- Admiralty mining district
- Coordinates: 58°05′N 134°38′W﻿ / ﻿58.083°N 134.633°W
- Country: United States
- State: Alaska

= Admiralty mining district =

The Admiralty mining district is a mining area in the U.S. state of Alaska which consists of Admiralty Island. Silver and base metals are mined, with gold recovered as a by-product.

The Alaska Empire underground lode mine recovered gold from quartz veins in metamorphic rocks. Discovered and staked in the 1920s, production of about 20,000 tons of 0.25 ounce-per-ton gold ore occurred in the mid-1930s. No significant placer mining was done on Admiralty Island. About 500,000 ounces of gold, almost all from Greens Creek, have been recovered from the Admiralty district.

==Greens Creek mine (operating)==
The Greens Creek mine in the Admiralty mining district is the 5th largest silver producer in the world; gold is a byproduct. The mine is an underground operation, with surface disposal of tailings onto two 29 acre sites. The mine and mill site lie on 18 patented claims; the mine has mineral rights to 24 square miles (15,360 acres) of surrounding land owned by the Federal government. It is located approximately 20 mi south of Juneau, Alaska, on Admiralty Island within the Admiralty Island National Monument. The mine produces silver, gold, zinc and lead from a structurally and mineralogically complex VMS deposit. Geologists discovered zinc anomalous stream sediments in the Greens Creek basin in 1973. Follow-up in 1974 led to discovery of a hillside secondary iron oxide gossan containing highly anomalous lead, zinc and silver. Core drilling to test the unoxidized bedrock under the gossan was initiated in 1975 and penetrated a 82 ft thick lens of massive sulfide mineralisation. An extensive exploration drilling program began after the discovery hole and positive results led to full-scale development beginning in 1987 and production of metal concentrates in 1989. Production was halted due to low metal prices, for a few years in the mid-'90s. Concentrates are trucked 8 mi from the mine/mill complex to a port on Hawk Inlet; from there they are shipped worldwide for smelting and refining.

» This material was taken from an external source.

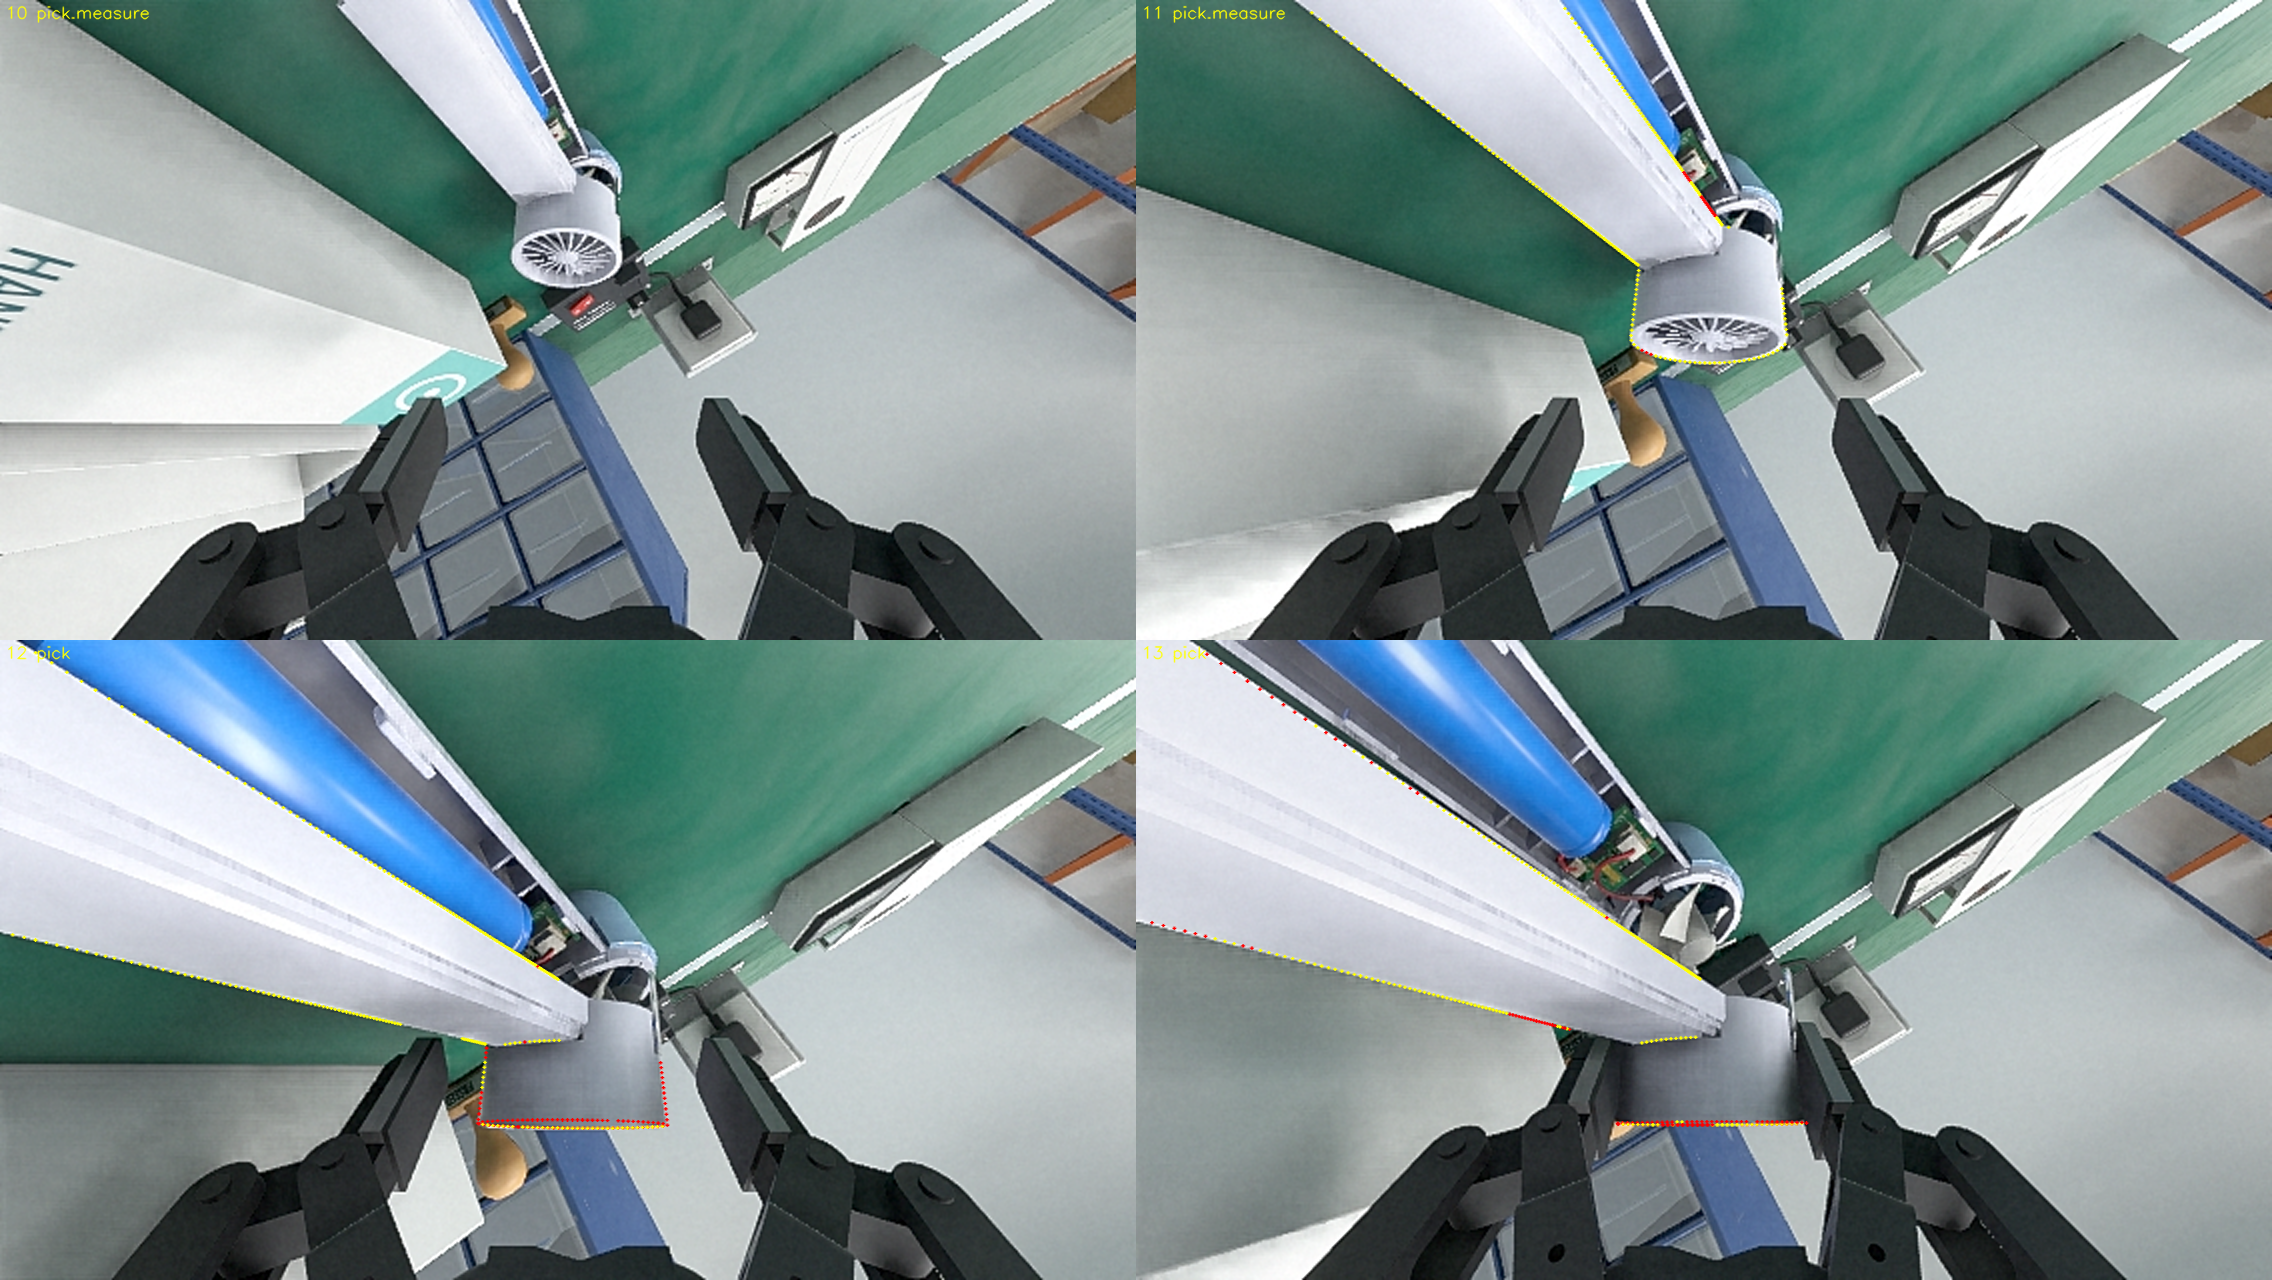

In 2020 Greens Creek produced 10.5 million troy ounces of silver, 48,500 troy ounces of gold, 56,800 tons of zinc and 21,400 tons of lead.
Proven and Probable Reserves at Greens Creek in 2020 were 111.4 million troy ounces of silver, 828,000 troy ounces of gold, and 652,420 tons of zinc contained in 8.978 million tons of ore grading approximately 12 opt silver, 0.09 opt gold, 7.4% zinc, and 2.8% lead. Exploration continues on surrounding lands. The mine is the largest taxpayer in the Juneau Borough. Two hundred and eighty people are employed by the mine, three-quarters of whom are residents of Southeast Alaska. Most mine workers commute from Juneau on a high-speed ferry operated by the company, which departs Juneau at 5:00AM and 5:00PM daily.

Metal sulfides were deposited by hydrothermal fluids on or in the sea floor of a tectonically-active basin. The deposit exhibits features of both VMS and SEDEX models. Most of the ore body is zinc-lead-silver-gold rich; some zones have elevated copper values. The deposit is hosted in metamorphosed, multiply deformed, and hydrothermally-altered mainly marine Triassic sediments and mafic volcanic rocks within the exotic Alexander terrane. Mineralization occurs as discontinuous vein or blanket-like bodies of laminated or replacement-textured massive sulfides; roughly along a structural lithology contact in the sediments. Pyrite, sphalerite, galena, and tetrahedrite/tennantite are the major sulfide minerals.